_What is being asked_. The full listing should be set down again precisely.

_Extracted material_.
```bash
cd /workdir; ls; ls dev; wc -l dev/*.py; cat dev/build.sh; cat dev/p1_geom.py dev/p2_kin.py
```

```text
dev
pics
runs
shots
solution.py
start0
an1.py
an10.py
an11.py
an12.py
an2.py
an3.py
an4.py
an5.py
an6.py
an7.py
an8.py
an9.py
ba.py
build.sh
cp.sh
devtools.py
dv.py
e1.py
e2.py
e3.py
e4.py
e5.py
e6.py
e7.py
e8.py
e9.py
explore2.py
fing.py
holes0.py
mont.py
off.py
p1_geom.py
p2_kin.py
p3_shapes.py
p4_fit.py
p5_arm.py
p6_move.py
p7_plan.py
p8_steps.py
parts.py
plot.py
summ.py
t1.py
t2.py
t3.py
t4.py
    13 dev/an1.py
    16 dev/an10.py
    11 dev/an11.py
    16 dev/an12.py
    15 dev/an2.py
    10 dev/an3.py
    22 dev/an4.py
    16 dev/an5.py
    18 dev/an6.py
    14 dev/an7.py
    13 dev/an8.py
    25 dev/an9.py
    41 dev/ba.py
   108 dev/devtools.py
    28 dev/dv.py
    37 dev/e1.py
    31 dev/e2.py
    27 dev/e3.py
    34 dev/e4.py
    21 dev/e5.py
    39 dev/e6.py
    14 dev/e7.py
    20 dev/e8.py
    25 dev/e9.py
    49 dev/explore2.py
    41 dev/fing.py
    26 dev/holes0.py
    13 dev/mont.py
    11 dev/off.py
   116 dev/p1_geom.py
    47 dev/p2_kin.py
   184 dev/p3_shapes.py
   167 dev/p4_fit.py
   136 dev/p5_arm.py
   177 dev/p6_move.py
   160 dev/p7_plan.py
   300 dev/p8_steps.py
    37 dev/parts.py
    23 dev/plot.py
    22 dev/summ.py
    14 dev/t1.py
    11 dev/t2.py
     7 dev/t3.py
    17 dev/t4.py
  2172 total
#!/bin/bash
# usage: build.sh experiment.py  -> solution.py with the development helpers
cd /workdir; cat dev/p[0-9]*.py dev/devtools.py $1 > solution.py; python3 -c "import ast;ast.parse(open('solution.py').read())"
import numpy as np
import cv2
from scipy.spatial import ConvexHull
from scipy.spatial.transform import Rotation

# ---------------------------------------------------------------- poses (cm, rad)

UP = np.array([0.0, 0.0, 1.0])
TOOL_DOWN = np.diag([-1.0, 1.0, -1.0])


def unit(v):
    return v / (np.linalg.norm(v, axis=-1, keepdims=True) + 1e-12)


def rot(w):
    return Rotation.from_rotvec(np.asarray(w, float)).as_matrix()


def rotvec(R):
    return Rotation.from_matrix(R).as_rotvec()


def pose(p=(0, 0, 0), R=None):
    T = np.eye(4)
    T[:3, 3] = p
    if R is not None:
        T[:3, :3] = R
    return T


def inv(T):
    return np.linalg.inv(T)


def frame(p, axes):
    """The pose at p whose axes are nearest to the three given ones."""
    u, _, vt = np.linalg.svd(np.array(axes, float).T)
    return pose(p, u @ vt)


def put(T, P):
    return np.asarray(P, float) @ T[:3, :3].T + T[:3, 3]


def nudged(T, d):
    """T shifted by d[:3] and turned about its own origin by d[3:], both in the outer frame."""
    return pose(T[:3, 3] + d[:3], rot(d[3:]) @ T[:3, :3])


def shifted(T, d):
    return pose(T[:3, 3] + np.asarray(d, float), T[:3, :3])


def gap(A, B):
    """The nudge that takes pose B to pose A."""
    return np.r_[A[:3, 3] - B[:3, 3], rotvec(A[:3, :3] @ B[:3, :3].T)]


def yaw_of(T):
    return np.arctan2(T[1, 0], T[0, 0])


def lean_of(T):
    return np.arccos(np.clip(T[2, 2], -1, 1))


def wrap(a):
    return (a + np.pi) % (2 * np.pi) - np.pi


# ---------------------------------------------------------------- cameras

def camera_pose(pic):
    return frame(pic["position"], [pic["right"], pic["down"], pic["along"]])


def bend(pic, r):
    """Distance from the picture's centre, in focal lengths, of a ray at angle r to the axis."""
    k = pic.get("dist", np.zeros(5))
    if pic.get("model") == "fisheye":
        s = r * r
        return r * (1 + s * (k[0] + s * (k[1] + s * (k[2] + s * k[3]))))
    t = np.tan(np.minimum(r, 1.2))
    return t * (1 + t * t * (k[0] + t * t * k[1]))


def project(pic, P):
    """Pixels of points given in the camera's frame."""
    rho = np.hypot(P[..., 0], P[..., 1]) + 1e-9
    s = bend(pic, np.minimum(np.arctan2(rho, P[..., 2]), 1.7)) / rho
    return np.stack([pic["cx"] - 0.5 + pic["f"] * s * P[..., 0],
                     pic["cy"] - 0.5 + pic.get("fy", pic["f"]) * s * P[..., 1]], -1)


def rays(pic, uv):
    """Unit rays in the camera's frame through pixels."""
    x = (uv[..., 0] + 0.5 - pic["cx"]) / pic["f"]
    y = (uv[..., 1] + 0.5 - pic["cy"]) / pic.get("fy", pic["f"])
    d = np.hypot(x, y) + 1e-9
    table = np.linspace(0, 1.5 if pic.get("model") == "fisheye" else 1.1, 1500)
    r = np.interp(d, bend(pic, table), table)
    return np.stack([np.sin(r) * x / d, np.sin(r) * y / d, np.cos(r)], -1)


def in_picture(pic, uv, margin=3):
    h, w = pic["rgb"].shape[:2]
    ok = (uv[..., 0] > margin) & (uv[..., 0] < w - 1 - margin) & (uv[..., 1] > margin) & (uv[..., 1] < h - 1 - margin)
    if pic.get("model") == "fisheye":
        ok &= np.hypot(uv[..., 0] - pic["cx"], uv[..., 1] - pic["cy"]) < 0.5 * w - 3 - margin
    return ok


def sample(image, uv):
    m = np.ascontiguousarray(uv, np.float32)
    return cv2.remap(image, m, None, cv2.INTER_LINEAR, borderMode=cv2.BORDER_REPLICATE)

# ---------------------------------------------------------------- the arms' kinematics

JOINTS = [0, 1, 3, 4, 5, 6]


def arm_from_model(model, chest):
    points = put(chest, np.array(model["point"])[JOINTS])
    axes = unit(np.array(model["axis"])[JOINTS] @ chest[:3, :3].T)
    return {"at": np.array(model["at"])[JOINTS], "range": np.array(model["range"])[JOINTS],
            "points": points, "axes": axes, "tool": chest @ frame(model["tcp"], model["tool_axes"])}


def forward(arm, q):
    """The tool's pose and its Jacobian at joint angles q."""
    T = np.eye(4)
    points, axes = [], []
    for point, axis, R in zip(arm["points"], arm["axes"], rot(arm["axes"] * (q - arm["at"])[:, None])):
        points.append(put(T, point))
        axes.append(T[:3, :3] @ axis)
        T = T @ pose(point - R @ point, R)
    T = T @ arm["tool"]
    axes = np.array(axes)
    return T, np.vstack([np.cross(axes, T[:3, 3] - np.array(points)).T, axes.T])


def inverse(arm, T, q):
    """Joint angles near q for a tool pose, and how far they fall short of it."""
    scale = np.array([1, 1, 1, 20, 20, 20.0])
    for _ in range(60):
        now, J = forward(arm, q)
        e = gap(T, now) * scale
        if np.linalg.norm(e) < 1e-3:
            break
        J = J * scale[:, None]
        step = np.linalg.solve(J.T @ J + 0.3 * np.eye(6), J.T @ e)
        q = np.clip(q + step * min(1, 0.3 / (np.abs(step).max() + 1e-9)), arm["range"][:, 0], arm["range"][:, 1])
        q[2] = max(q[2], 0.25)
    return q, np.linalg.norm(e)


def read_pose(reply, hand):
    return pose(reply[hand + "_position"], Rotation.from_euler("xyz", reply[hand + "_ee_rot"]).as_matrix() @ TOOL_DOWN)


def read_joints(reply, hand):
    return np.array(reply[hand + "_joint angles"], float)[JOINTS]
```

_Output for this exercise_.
```bash
cd /workdir; ls; ls dev; wc -l dev/*.py; cat dev/build.sh; cat dev/p1_geom.py dev/p2_kin.py
```

```text
dev
pics
runs
shots
solution.py
start0
an1.py
an10.py
an11.py
an12.py
an2.py
an3.py
an4.py
an5.py
an6.py
an7.py
an8.py
an9.py
ba.py
build.sh
cp.sh
devtools.py
dv.py
e1.py
e2.py
e3.py
e4.py
e5.py
e6.py
e7.py
e8.py
e9.py
explore2.py
fing.py
holes0.py
mont.py
off.py
p1_geom.py
p2_kin.py
p3_shapes.py
p4_fit.py
p5_arm.py
p6_move.py
p7_plan.py
p8_steps.py
parts.py
plot.py
summ.py
t1.py
t2.py
t3.py
t4.py
    13 dev/an1.py
    16 dev/an10.py
    11 dev/an11.py
    16 dev/an12.py
    15 dev/an2.py
    10 dev/an3.py
    22 dev/an4.py
    16 dev/an5.py
    18 dev/an6.py
    14 dev/an7.py
    13 dev/an8.py
    25 dev/an9.py
    41 dev/ba.py
   108 dev/devtools.py
    28 dev/dv.py
    37 dev/e1.py
    31 dev/e2.py
    27 dev/e3.py
    34 dev/e4.py
    21 dev/e5.py
    39 dev/e6.py
    14 dev/e7.py
    20 dev/e8.py
    25 dev/e9.py
    49 dev/explore2.py
    41 dev/fing.py
    26 dev/holes0.py
    13 dev/mont.py
    11 dev/off.py
   116 dev/p1_geom.py
    47 dev/p2_kin.py
   184 dev/p3_shapes.py
   167 dev/p4_fit.py
   136 dev/p5_arm.py
   177 dev/p6_move.py
   160 dev/p7_plan.py
   300 dev/p8_steps.py
    37 dev/parts.py
    23 dev/plot.py
    22 dev/summ.py
    14 dev/t1.py
    11 dev/t2.py
     7 dev/t3.py
    17 dev/t4.py
  2172 total
#!/bin/bash
# usage: build.sh experiment.py  -> solution.py with the development helpers
cd /workdir; cat dev/p[0-9]*.py dev/devtools.py $1 > solution.py; python3 -c "import ast;ast.parse(open('solution.py').read())"
import numpy as np
import cv2
from scipy.spatial import ConvexHull
from scipy.spatial.transform import Rotation

# ---------------------------------------------------------------- poses (cm, rad)

UP = np.array([0.0, 0.0, 1.0])
TOOL_DOWN = np.diag([-1.0, 1.0, -1.0])


def unit(v):
    return v / (np.linalg.norm(v, axis=-1, keepdims=True) + 1e-12)


def rot(w):
    return Rotation.from_rotvec(np.asarray(w, float)).as_matrix()


def rotvec(R):
    return Rotation.from_matrix(R).as_rotvec()


def pose(p=(0, 0, 0), R=None):
    T = np.eye(4)
    T[:3, 3] = p
    if R is not None:
        T[:3, :3] = R
    return T


def inv(T):
    return np.linalg.inv(T)


def frame(p, axes):
    """The pose at p whose axes are nearest to the three given ones."""
    u, _, vt = np.linalg.svd(np.array(axes, float).T)
    return pose(p, u @ vt)


def put(T, P):
    return np.asarray(P, float) @ T[:3, :3].T + T[:3, 3]


def nudged(T, d):
    """T shifted by d[:3] and turned about its own origin by d[3:], both in the outer frame."""
    return pose(T[:3, 3] + d[:3], rot(d[3:]) @ T[:3, :3])


def shifted(T, d):
    return pose(T[:3, 3] + np.asarray(d, float), T[:3, :3])


def gap(A, B):
    """The nudge that takes pose B to pose A."""
    return np.r_[A[:3, 3] - B[:3, 3], rotvec(A[:3, :3] @ B[:3, :3].T)]


def yaw_of(T):
    return np.arctan2(T[1, 0], T[0, 0])


def lean_of(T):
    return np.arccos(np.clip(T[2, 2], -1, 1))


def wrap(a):
    return (a + np.pi) % (2 * np.pi) - np.pi


# ---------------------------------------------------------------- cameras

def camera_pose(pic):
    return frame(pic["position"], [pic["right"], pic["down"], pic["along"]])


def bend(pic, r):
    """Distance from the picture's centre, in focal lengths, of a ray at angle r to the axis."""
    k = pic.get("dist", np.zeros(5))
    if pic.get("model") == "fisheye":
        s = r * r
        return r * (1 + s * (k[0] + s * (k[1] + s * (k[2] + s * k[3]))))
    t = np.tan(np.minimum(r, 1.2))
    return t * (1 + t * t * (k[0] + t * t * k[1]))


def project(pic, P):
    """Pixels of points given in the camera's frame."""
    rho = np.hypot(P[..., 0], P[..., 1]) + 1e-9
    s = bend(pic, np.minimum(np.arctan2(rho, P[..., 2]), 1.7)) / rho
    return np.stack([pic["cx"] - 0.5 + pic["f"] * s * P[..., 0],
                     pic["cy"] - 0.5 + pic.get("fy", pic["f"]) * s * P[..., 1]], -1)


def rays(pic, uv):
    """Unit rays in the camera's frame through pixels."""
    x = (uv[..., 0] + 0.5 - pic["cx"]) / pic["f"]
    y = (uv[..., 1] + 0.5 - pic["cy"]) / pic.get("fy", pic["f"])
    d = np.hypot(x, y) + 1e-9
    table = np.linspace(0, 1.5 if pic.get("model") == "fisheye" else 1.1, 1500)
    r = np.interp(d, bend(pic, table), table)
    return np.stack([np.sin(r) * x / d, np.sin(r) * y / d, np.cos(r)], -1)


def in_picture(pic, uv, margin=3):
    h, w = pic["rgb"].shape[:2]
    ok = (uv[..., 0] > margin) & (uv[..., 0] < w - 1 - margin) & (uv[..., 1] > margin) & (uv[..., 1] < h - 1 - margin)
    if pic.get("model") == "fisheye":
        ok &= np.hypot(uv[..., 0] - pic["cx"], uv[..., 1] - pic["cy"]) < 0.5 * w - 3 - margin
    return ok


def sample(image, uv):
    m = np.ascontiguousarray(uv, np.float32)
    return cv2.remap(image, m, None, cv2.INTER_LINEAR, borderMode=cv2.BORDER_REPLICATE)

# ---------------------------------------------------------------- the arms' kinematics

JOINTS = [0, 1, 3, 4, 5, 6]


def arm_from_model(model, chest):
    points = put(chest, np.array(model["point"])[JOINTS])
    axes = unit(np.array(model["axis"])[JOINTS] @ chest[:3, :3].T)
    return {"at": np.array(model["at"])[JOINTS], "range": np.array(model["range"])[JOINTS],
            "points": points, "axes": axes, "tool": chest @ frame(model["tcp"], model["tool_axes"])}


def forward(arm, q):
    """The tool's pose and its Jacobian at joint angles q."""
    T = np.eye(4)
    points, axes = [], []
    for point, axis, R in zip(arm["points"], arm["axes"], rot(arm["axes"] * (q - arm["at"])[:, None])):
        points.append(put(T, point))
        axes.append(T[:3, :3] @ axis)
        T = T @ pose(point - R @ point, R)
    T = T @ arm["tool"]
    axes = np.array(axes)
    return T, np.vstack([np.cross(axes, T[:3, 3] - np.array(points)).T, axes.T])


def inverse(arm, T, q):
    """Joint angles near q for a tool pose, and how far they fall short of it."""
    scale = np.array([1, 1, 1, 20, 20, 20.0])
    for _ in range(60):
        now, J = forward(arm, q)
        e = gap(T, now) * scale
        if np.linalg.norm(e) < 1e-3:
            break
        J = J * scale[:, None]
        step = np.linalg.solve(J.T @ J + 0.3 * np.eye(6), J.T @ e)
        q = np.clip(q + step * min(1, 0.3 / (np.abs(step).max() + 1e-9)), arm["range"][:, 0], arm["range"][:, 1])
        q[2] = max(q[2], 0.25)
    return q, np.linalg.norm(e)


def read_pose(reply, hand):
    return pose(reply[hand + "_position"], Rotation.from_euler("xyz", reply[hand + "_ee_rot"]).as_matrix() @ TOOL_DOWN)


def read_joints(reply, hand):
    return np.array(reply[hand + "_joint angles"], float)[JOINTS]
```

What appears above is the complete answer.